Going After Cacciato
by Tim O'Brien
Published by Broadway/Crown Publishing Group
4 Out of 5 Stars
This book is not for everyone. If you have trouble suspending disbelief or issues with magical realism, walk away now or read O'Brien's The Things They Carried. However, if you can just sit back and enjoy the ride as a master storyteller blurs the lines between reality and fantasy in such a way that there are no hard and fast truths (which is the point in most of O'Brien work), then you will most likely enjoy the experience. Going After Cacciato is less accessible than The Things They Carried because trying to discern the truth of what happens when Cacciato, a young soldier in Vietnam, chooses to go AWOL and walk all the way to Paris is difficult at best. A unit is dispatched to hunt Cacciato down, but encounters a number of bizarre twists and turns along the way (think Catch-22 meets Alice in Wonderland).

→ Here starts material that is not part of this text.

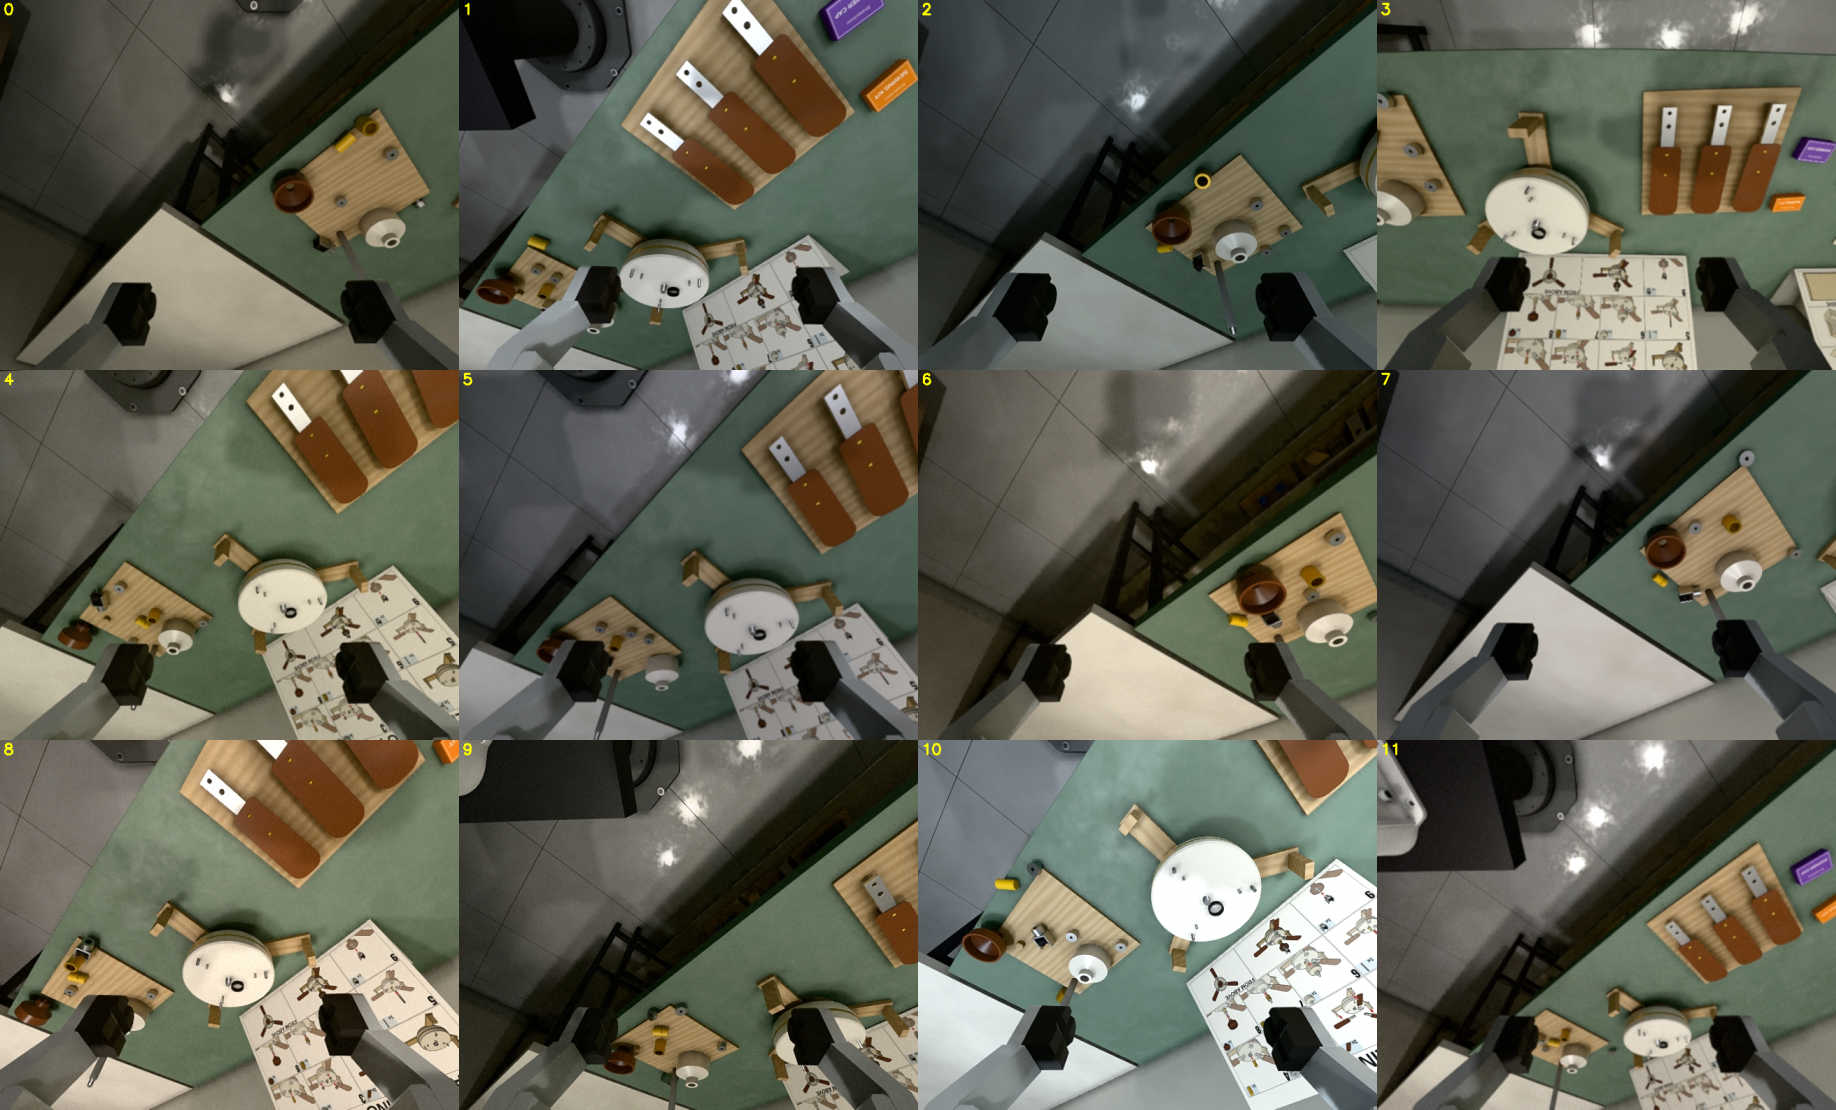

The narrative is split into three distinct time periods and told from the point of view of Paul Berlin. These distinct narratives focus on Berlin's first few months in the war, the hunt for Cacciato, and one night after the hunt for Cacciato is over (this occurs while Berlin is on night watch and thinking back to the hunt for Cacciato). The problem with making sense of the narrative comes from Paul Berlin himself--a young soldier ill-equipped to deal with the violence and atrocity of war, he uses his imagination to while away the tedious hours, as well as to re-create traumatic events with which he's not ready to cope. The point, however, is not what actually happens to Cacciato (in fact, upon a second reading, I found myself questioning the conclusion I came to after reading it for the first time), but how Berlin wisely or unwisely chooses to deal with events that are beyond his ability to control.